Jang Hee Wan fixa le vide, d'un air pensif. Il finit par déclarer :
- Bien. Vous pouvez disposer. Vous devriez réviser la garde et la reconstituer, si vous en avez le temps. Pour ma part, j'ai une réunion avec le Président.
L'agent salua et sortit.
[A suivre ...]
Posté : sam. févr. 09, 2013 10:43 am
par Eckwan
- SECRET -
Dans les longs couloirs du palais présidentiel Jang Hee Wan marchait d'un pas pressé. Il tourna au coin du couloir et s'arrêta devant une porte gardée. Il s'annonça et l'un des deux gardes entra dans la pièce et en ressortit peu de temps après, faisant signe au commissaire-général de la police politique d'entrer.
La pièce était spacieuse et simple. Une longue table avec nombre de chaises étaient le seul ameublement. Au fond une fenêtre donnait sur l'allée principale qui menait au palais.
Le Président Shin Young Hye faisait face à la fenêtre, les mains croisés dans son dos. Assise à la table, Cha Hyun Young, la ministre de la défense du Yasue, observa l'arrivant.
Le Président se retourna et déclara :
- Bien, nous sommes au complet. Il présenta de la main une chaise, s'assied et s'adressa au commissaire-général. Je ne vous cache pas que la situation est plus que floue. Nous attendons de vous des explications et des précisions sur ce qui se déroule au sein de notre pays.

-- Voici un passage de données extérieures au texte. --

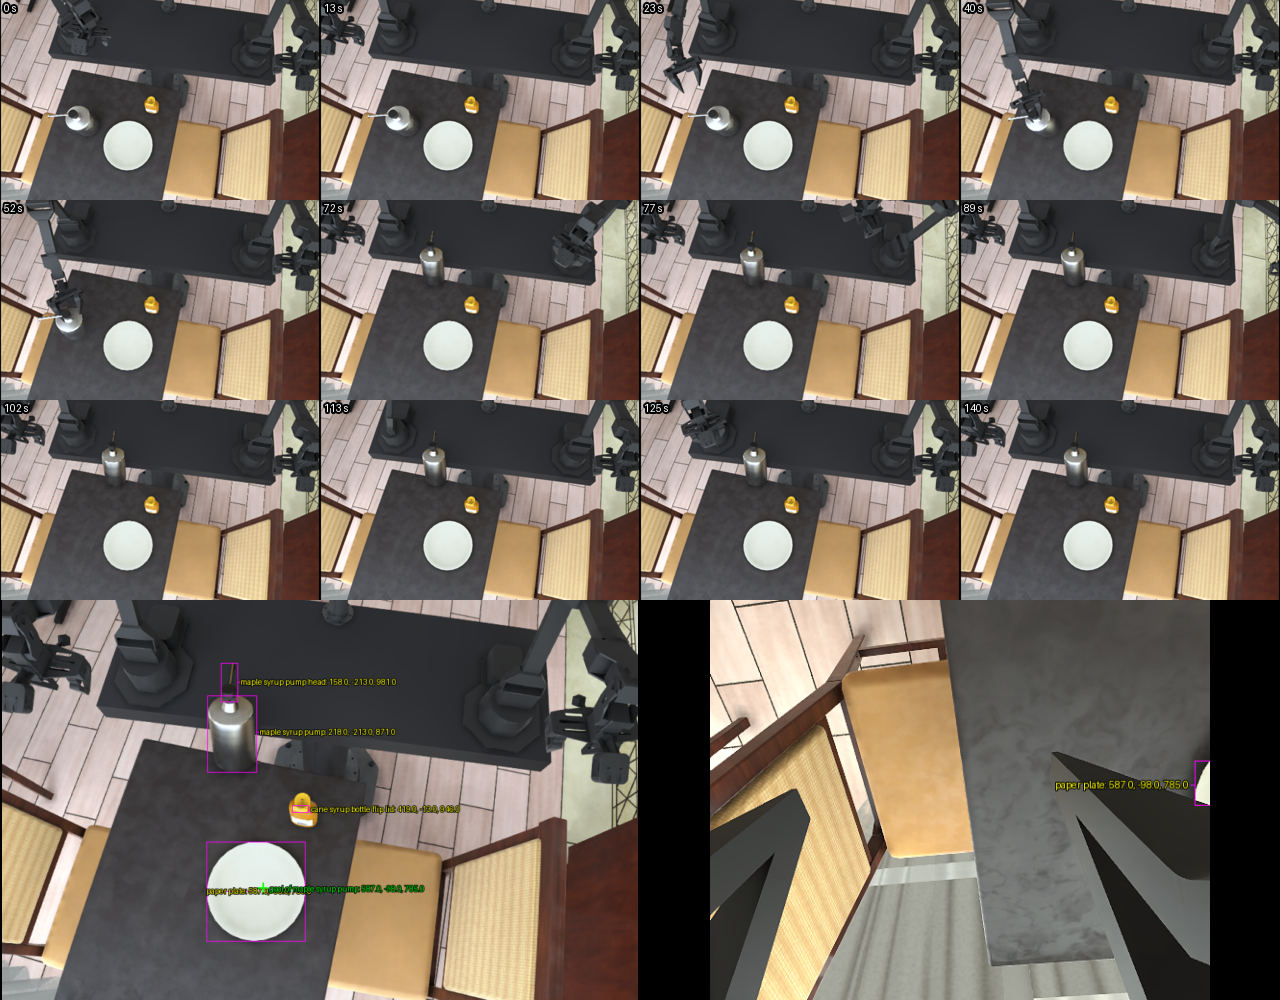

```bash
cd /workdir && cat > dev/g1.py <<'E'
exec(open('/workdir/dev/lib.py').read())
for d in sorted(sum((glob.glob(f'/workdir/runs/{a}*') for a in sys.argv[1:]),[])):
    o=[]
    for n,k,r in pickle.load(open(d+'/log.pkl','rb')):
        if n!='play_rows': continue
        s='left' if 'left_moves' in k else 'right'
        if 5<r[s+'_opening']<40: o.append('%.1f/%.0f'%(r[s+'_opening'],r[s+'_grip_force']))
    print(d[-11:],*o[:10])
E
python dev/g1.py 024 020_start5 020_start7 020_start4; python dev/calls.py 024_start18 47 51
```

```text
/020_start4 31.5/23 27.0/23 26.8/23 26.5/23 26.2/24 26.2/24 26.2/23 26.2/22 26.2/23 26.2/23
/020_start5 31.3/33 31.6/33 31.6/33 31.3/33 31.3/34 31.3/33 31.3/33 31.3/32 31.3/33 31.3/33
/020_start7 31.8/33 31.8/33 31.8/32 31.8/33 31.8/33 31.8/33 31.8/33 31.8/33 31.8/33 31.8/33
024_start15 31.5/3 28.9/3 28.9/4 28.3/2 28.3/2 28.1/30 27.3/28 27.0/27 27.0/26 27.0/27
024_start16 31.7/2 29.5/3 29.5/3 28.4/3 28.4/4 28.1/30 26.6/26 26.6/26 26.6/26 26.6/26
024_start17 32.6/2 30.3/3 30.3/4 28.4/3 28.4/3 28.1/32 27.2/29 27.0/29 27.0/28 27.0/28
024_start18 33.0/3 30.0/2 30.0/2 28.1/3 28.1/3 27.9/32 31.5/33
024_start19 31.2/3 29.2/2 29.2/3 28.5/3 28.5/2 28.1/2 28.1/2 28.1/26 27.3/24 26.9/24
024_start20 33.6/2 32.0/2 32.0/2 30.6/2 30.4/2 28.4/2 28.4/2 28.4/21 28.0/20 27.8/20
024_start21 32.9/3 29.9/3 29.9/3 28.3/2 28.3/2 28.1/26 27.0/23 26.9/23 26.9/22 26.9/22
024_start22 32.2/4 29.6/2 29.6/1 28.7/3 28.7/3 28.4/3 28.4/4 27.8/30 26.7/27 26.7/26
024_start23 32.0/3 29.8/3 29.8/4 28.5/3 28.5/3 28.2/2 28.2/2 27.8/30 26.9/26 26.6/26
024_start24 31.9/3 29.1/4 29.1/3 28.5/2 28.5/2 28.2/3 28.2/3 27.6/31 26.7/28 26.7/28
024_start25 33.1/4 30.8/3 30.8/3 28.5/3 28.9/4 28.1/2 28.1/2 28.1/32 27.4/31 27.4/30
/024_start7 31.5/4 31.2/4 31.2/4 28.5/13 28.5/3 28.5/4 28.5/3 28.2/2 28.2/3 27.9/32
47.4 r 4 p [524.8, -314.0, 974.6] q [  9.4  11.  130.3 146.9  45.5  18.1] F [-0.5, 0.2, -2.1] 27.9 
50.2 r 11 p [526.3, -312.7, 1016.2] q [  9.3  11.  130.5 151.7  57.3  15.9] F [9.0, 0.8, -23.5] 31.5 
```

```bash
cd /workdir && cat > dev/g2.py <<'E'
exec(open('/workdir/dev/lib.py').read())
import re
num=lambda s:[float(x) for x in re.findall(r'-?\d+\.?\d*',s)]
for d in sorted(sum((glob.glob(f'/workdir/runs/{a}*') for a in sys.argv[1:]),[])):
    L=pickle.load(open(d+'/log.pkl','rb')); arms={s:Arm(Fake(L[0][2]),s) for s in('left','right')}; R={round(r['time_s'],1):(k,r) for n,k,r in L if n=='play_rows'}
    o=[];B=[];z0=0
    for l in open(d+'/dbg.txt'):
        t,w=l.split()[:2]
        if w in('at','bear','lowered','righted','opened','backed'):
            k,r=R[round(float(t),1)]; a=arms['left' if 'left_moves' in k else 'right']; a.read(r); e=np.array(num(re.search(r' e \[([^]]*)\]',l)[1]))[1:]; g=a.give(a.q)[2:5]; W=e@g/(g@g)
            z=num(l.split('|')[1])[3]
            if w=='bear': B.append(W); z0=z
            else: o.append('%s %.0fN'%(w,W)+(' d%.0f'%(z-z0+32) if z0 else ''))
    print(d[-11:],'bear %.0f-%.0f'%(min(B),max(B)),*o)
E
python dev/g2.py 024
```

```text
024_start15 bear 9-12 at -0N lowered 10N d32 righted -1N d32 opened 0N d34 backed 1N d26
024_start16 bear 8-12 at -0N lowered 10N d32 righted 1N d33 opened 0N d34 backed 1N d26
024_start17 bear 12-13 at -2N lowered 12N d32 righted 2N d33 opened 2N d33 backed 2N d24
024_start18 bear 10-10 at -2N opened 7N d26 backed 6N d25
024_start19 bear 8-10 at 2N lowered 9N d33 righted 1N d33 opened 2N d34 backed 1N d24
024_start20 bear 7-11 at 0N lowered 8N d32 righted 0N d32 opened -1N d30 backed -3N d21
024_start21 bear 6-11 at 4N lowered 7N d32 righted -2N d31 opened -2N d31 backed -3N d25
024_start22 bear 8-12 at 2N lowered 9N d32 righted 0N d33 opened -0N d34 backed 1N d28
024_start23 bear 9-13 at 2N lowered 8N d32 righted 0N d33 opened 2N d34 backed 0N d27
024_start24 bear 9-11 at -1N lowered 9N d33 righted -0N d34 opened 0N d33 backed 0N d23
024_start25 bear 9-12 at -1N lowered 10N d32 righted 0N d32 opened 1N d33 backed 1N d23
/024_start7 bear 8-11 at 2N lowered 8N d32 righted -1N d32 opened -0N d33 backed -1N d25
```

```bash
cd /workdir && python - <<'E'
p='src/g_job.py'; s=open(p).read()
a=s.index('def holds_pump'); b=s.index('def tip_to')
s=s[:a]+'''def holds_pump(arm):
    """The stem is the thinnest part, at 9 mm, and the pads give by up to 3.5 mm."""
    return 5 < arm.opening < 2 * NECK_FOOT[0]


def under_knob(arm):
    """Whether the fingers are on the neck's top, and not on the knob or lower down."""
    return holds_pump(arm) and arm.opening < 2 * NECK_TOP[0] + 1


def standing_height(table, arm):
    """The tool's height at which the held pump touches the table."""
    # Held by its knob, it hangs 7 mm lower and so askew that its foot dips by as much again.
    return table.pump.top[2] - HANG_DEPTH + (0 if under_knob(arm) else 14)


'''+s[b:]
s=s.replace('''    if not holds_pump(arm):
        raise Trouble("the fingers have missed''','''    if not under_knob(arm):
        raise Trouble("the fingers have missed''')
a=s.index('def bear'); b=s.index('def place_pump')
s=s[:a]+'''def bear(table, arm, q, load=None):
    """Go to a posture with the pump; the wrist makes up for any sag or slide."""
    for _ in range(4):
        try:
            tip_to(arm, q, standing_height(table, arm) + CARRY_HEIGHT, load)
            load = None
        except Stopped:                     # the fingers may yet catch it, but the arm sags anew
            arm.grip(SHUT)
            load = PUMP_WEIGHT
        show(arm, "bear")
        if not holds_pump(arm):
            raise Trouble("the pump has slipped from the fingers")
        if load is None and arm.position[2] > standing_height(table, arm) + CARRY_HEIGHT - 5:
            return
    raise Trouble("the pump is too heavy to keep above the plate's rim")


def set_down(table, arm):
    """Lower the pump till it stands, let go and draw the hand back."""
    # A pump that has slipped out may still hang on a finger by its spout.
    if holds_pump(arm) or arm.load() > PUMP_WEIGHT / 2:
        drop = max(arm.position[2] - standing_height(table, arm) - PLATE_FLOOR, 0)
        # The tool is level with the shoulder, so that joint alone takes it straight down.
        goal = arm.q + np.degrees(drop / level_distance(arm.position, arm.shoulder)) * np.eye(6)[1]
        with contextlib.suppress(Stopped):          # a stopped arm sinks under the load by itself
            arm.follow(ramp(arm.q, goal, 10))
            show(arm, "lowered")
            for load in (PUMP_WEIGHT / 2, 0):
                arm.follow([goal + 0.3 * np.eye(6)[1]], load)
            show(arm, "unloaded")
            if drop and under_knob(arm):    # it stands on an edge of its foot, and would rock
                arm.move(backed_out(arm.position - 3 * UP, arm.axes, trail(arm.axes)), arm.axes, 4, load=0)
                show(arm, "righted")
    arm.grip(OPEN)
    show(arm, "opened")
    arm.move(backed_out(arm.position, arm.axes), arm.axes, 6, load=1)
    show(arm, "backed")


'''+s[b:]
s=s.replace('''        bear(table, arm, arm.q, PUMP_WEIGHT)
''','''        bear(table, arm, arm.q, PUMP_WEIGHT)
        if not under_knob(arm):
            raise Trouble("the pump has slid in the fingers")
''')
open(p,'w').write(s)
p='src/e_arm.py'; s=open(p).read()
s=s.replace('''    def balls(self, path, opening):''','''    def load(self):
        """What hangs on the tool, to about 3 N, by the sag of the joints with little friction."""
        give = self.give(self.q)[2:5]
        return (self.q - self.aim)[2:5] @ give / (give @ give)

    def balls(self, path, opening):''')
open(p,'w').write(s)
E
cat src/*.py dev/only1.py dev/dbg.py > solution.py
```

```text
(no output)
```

Jang Hee Wan prit place à la table, et raconta les évènements dans l'ordre. Quand il eut fini, la ministre de la défense déclara :
- En résumé : Le groupe MARKA, soupçonné de fomenter un complot révolutionnaire, a tenté l'assassinat du premier ministre. A l'issue d'une fusillade, nous avons pu saisir de nombreuses caisses d'armes ainsi que des documents faisant mention d'une livraison d'armes en provenance de Xengong. Le leader du groupe ainsi que nombre de ses hommes ont fui pour une destination inconnue, seule piste : Xengong.
Le Président Shin Young Hye resta silencieux, le poing fermé sous son nez, comme pour soutenir sa tête trop lourde. La ministre et le commissaire-général attendait qu'il prenne la parole, lorsqu'enfin, il l'a prit :
- Nous n'avons qu'une chose à faire. C'est de démanteler ce réseau, au plus vite.
- Camarade. Commença le commissaire-général. Ne devrions nous pas contacter l'Union ? Leur demander un appui militaire ? Au moins les prévenir ?
Ce fut la ministre de la défense qui répondit :
- L'Union a d'autres chats à fouetter. Vous n'êtes pas sans savoir que la situation au Viek Koing est tendue. Si l'U.R.C.M. venait à être en conflit avec la Rostovie, elle aura besoin de toute sa force militaire. Nous devons donc nous charger du groupe MARKA nous même et ce, sans aucune aide extérieure.
Le Président déclara :
- Je ne suis pas de cet avis. L'Union nous fournira certainement une aide, même si elle est indirecte.
[...]
Bien. Vous pouvez disposer. Conclut Shin Young Hye.
Le commissaire-général et la ministre de la défense sortirent de la salle.